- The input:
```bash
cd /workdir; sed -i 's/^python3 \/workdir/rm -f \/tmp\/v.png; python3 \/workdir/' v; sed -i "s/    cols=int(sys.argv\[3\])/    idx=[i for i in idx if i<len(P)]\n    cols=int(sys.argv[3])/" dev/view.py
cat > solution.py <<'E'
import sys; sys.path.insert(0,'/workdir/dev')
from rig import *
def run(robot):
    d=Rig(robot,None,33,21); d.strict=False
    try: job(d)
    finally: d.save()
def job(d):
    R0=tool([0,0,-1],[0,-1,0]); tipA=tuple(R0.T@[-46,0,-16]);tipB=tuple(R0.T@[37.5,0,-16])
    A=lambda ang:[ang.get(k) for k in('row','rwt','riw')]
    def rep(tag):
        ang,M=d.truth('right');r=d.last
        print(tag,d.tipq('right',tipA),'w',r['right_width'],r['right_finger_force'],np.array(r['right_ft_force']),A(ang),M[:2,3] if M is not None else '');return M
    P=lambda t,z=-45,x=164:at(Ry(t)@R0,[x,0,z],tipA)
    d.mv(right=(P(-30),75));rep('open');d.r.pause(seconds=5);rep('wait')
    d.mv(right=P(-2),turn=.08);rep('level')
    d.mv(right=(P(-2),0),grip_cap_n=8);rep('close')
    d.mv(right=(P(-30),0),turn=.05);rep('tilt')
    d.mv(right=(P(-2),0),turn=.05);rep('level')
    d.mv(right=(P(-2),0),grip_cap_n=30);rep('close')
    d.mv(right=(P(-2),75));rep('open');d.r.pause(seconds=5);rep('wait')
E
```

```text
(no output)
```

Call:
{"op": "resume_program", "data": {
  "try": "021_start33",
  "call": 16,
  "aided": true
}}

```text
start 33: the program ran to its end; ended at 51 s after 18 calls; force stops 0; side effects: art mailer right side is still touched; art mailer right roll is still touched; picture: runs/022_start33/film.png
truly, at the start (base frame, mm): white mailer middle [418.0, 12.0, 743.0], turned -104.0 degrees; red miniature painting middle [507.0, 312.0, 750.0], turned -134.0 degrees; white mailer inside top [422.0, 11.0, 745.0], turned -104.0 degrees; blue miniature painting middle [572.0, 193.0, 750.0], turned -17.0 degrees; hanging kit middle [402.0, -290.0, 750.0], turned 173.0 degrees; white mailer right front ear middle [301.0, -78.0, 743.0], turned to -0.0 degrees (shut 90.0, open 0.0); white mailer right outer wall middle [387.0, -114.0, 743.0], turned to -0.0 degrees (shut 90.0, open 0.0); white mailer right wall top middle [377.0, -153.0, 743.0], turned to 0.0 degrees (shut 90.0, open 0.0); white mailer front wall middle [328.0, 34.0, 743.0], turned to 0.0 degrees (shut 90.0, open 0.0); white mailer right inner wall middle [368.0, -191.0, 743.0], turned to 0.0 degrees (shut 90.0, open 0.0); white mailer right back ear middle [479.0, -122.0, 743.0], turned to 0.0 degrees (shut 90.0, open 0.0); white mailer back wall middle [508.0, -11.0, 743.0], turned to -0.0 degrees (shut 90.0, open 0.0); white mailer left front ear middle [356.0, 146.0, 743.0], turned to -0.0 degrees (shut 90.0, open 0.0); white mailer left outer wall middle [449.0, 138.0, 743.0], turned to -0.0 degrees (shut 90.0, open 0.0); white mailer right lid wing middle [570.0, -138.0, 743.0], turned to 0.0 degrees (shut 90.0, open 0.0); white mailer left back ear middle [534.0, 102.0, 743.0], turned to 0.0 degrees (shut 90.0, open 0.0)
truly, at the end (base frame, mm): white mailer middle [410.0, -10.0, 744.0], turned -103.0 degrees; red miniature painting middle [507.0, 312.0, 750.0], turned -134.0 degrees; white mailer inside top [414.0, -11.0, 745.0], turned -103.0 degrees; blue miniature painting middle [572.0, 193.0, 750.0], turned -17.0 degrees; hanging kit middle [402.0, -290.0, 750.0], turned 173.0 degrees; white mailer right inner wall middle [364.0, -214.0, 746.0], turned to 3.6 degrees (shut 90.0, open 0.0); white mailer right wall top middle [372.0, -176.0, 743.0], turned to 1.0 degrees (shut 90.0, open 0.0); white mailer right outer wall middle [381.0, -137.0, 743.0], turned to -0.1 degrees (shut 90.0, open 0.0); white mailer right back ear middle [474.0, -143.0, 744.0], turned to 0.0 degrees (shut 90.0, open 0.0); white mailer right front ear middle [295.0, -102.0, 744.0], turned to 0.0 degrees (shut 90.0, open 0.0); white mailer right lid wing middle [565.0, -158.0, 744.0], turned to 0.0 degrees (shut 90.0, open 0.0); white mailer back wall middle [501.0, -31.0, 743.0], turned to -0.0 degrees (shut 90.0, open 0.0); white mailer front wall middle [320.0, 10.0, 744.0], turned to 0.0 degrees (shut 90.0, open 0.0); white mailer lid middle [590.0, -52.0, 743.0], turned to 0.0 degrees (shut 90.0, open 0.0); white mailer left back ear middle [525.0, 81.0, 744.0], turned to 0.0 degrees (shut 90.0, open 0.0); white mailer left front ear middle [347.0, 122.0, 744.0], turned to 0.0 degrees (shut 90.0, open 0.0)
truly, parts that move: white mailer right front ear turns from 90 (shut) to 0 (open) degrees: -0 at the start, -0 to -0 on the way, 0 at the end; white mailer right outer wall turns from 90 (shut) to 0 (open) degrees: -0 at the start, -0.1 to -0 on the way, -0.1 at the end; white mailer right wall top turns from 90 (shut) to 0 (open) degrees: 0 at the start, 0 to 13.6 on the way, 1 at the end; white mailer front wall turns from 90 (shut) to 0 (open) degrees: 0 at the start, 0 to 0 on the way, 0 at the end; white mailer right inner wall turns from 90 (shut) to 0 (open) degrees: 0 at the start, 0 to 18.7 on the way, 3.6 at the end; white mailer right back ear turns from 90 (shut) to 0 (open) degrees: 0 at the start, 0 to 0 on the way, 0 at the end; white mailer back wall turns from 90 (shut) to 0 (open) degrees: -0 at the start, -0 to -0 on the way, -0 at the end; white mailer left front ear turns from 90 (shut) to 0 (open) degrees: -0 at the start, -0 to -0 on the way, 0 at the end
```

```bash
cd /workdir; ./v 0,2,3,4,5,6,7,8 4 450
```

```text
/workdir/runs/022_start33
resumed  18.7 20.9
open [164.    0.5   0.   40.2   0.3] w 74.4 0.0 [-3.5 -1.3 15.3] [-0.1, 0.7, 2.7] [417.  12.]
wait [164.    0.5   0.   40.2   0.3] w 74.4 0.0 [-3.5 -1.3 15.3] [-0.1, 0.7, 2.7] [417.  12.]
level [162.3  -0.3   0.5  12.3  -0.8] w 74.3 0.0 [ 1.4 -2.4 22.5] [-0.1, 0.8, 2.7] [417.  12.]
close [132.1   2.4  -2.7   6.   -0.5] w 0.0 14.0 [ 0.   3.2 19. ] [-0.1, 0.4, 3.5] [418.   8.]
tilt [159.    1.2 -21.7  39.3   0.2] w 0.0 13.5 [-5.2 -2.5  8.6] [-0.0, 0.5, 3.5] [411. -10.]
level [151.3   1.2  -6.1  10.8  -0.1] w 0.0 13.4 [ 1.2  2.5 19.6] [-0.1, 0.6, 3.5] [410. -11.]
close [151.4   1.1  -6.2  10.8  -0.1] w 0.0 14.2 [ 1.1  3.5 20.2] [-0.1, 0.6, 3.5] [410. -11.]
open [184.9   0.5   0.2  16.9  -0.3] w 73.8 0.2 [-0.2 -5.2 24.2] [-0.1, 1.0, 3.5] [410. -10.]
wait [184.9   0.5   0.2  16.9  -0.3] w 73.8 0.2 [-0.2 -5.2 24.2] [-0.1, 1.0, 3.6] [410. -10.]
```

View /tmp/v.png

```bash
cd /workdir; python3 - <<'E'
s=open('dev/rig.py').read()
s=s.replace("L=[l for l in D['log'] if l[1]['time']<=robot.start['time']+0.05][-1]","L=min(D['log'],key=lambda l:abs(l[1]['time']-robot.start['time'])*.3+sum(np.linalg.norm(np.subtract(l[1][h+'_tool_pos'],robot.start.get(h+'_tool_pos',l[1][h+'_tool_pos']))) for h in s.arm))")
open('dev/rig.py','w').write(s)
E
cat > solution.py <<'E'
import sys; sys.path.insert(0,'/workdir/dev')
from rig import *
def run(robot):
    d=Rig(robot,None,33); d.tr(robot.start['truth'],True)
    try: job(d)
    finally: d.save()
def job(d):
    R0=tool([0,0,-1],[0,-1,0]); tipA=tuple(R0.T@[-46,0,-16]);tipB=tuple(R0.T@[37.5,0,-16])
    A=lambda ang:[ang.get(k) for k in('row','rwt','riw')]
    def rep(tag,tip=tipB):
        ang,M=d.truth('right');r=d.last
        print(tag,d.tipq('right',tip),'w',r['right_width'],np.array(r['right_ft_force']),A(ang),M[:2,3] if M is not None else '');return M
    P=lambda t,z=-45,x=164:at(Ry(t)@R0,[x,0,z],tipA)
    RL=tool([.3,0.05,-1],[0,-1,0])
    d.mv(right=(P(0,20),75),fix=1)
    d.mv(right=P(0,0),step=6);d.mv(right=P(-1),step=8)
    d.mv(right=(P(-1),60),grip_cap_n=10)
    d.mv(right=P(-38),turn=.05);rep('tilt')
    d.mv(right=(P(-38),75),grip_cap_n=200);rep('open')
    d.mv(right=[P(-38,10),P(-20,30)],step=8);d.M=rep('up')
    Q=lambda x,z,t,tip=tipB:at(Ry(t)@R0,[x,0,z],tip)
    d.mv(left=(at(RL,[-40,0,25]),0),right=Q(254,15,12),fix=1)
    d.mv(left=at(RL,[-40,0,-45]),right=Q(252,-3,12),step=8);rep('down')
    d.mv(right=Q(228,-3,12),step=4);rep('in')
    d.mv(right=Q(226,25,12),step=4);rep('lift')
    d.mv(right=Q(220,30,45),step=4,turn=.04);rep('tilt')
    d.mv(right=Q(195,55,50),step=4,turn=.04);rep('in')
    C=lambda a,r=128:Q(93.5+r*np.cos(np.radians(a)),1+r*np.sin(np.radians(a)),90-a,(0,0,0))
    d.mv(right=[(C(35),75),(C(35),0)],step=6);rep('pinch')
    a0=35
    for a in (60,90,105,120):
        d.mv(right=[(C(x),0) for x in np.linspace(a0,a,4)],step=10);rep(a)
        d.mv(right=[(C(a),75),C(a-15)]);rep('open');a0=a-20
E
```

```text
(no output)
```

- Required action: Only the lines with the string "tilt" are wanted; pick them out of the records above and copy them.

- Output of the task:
    d.mv(right=(P(-30),0),turn=.05);rep('tilt')
tilt [159.    1.2 -21.7  39.3   0.2] w 0.0 13.5 [-5.2 -2.5  8.6] [-0.0, 0.5, 3.5] [411. -10.]
    d.mv(right=P(-38),turn=.05);rep('tilt')
    d.mv(right=Q(220,30,45),step=4,turn=.04);rep('tilt')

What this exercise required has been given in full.